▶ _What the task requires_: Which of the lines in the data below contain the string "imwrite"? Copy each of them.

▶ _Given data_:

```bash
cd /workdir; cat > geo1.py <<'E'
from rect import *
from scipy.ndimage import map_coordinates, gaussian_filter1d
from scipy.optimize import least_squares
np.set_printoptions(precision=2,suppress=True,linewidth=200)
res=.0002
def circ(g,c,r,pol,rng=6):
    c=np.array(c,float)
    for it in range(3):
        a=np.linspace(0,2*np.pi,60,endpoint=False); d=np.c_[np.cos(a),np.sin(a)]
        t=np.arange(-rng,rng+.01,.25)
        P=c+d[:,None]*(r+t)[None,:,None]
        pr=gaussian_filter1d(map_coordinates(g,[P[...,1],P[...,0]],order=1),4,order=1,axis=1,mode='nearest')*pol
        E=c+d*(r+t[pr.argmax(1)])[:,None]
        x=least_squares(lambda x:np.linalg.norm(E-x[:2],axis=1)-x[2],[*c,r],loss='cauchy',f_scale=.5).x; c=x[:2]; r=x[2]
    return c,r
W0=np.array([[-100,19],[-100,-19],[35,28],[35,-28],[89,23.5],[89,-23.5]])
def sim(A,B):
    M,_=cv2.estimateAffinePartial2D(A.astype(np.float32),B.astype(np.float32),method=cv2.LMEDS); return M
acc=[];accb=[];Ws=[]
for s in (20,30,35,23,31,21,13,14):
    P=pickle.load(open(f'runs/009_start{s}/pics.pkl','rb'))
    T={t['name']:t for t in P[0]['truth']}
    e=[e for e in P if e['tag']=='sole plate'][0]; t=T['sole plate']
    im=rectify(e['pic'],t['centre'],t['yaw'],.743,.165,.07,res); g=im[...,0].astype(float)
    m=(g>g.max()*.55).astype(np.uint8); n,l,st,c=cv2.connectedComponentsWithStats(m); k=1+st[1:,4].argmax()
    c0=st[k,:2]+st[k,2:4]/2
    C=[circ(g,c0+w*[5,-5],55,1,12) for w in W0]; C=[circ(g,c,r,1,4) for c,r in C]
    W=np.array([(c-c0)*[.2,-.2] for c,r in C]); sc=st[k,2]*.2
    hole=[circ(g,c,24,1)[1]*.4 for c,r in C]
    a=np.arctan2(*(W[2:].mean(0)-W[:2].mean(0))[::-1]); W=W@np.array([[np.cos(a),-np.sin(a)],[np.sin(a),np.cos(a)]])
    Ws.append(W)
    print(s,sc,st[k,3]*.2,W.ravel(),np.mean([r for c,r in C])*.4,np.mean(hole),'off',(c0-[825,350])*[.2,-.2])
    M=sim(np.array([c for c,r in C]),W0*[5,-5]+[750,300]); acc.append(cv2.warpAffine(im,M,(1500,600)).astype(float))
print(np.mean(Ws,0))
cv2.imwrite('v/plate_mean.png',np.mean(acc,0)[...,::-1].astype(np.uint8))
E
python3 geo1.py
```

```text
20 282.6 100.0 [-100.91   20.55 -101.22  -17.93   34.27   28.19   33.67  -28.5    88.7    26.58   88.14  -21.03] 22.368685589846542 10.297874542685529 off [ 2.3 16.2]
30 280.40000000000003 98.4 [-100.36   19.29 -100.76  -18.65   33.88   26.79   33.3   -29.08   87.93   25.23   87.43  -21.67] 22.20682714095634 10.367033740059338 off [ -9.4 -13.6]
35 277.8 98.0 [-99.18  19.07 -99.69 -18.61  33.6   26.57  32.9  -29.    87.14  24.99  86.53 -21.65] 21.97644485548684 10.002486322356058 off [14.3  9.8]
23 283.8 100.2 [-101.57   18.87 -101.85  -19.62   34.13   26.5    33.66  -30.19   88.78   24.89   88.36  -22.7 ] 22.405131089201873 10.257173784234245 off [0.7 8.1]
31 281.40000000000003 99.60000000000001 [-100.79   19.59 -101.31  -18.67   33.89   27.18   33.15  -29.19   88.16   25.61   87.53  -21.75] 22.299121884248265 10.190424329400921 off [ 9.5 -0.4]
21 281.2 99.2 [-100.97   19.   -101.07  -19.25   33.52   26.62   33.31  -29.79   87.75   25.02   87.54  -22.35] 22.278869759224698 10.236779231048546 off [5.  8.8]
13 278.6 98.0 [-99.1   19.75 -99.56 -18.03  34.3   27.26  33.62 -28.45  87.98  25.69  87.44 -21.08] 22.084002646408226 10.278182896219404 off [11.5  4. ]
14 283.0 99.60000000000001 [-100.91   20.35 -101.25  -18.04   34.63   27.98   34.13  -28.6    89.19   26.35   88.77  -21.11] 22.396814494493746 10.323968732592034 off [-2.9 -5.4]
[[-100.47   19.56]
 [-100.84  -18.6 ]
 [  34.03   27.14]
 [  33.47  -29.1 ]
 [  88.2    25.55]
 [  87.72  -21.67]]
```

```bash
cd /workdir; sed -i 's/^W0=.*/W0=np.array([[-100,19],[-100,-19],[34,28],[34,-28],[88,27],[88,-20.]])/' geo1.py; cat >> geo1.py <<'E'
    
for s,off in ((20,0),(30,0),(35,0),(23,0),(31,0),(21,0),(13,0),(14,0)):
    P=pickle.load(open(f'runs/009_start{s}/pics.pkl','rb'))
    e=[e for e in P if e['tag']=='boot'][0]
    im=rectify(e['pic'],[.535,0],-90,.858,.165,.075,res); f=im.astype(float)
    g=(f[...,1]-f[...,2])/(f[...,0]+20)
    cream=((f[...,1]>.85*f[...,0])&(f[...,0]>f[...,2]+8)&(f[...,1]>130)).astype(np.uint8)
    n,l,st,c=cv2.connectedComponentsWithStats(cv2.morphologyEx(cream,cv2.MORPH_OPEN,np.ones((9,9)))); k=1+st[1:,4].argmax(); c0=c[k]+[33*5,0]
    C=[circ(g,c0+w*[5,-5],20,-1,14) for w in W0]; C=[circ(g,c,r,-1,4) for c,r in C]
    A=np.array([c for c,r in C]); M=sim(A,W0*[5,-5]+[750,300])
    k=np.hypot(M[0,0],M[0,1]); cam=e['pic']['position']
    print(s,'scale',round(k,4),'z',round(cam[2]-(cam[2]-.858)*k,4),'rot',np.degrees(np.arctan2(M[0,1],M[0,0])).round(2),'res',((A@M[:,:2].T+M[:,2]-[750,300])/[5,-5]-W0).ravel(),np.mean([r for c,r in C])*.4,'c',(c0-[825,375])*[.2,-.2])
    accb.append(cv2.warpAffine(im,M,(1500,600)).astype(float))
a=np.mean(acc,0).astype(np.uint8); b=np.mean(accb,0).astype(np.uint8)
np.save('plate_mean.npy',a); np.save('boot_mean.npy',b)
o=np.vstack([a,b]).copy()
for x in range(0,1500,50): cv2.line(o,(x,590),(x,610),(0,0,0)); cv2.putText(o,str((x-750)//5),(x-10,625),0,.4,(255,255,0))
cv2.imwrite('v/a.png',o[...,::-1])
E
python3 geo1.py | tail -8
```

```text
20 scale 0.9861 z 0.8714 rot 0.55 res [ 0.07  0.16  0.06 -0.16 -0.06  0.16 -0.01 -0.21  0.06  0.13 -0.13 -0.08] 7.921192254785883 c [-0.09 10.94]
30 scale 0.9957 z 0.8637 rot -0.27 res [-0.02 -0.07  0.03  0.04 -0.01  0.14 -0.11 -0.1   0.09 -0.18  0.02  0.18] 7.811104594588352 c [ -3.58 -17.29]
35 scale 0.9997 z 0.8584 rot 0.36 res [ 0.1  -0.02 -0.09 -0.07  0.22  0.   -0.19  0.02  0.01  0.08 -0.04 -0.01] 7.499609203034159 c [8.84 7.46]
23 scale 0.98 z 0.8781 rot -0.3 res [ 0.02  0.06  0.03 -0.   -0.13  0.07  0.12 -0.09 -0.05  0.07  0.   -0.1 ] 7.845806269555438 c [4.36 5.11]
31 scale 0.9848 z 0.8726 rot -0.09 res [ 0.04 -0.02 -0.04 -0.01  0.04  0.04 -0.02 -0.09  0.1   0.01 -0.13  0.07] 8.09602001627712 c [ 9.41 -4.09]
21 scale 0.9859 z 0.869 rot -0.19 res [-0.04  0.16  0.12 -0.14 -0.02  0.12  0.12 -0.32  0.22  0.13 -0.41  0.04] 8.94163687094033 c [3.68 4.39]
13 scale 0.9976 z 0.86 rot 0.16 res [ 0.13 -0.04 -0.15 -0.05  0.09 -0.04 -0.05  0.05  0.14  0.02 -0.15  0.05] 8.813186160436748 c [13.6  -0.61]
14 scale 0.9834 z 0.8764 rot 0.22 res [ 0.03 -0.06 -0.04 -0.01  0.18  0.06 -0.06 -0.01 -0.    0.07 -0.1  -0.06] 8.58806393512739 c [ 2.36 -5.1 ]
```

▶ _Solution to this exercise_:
cv2.imwrite('v/plate_mean.png',np.mean(acc,0)[...,::-1].astype(np.uint8))
cv2.imwrite('v/a.png',o[...,::-1])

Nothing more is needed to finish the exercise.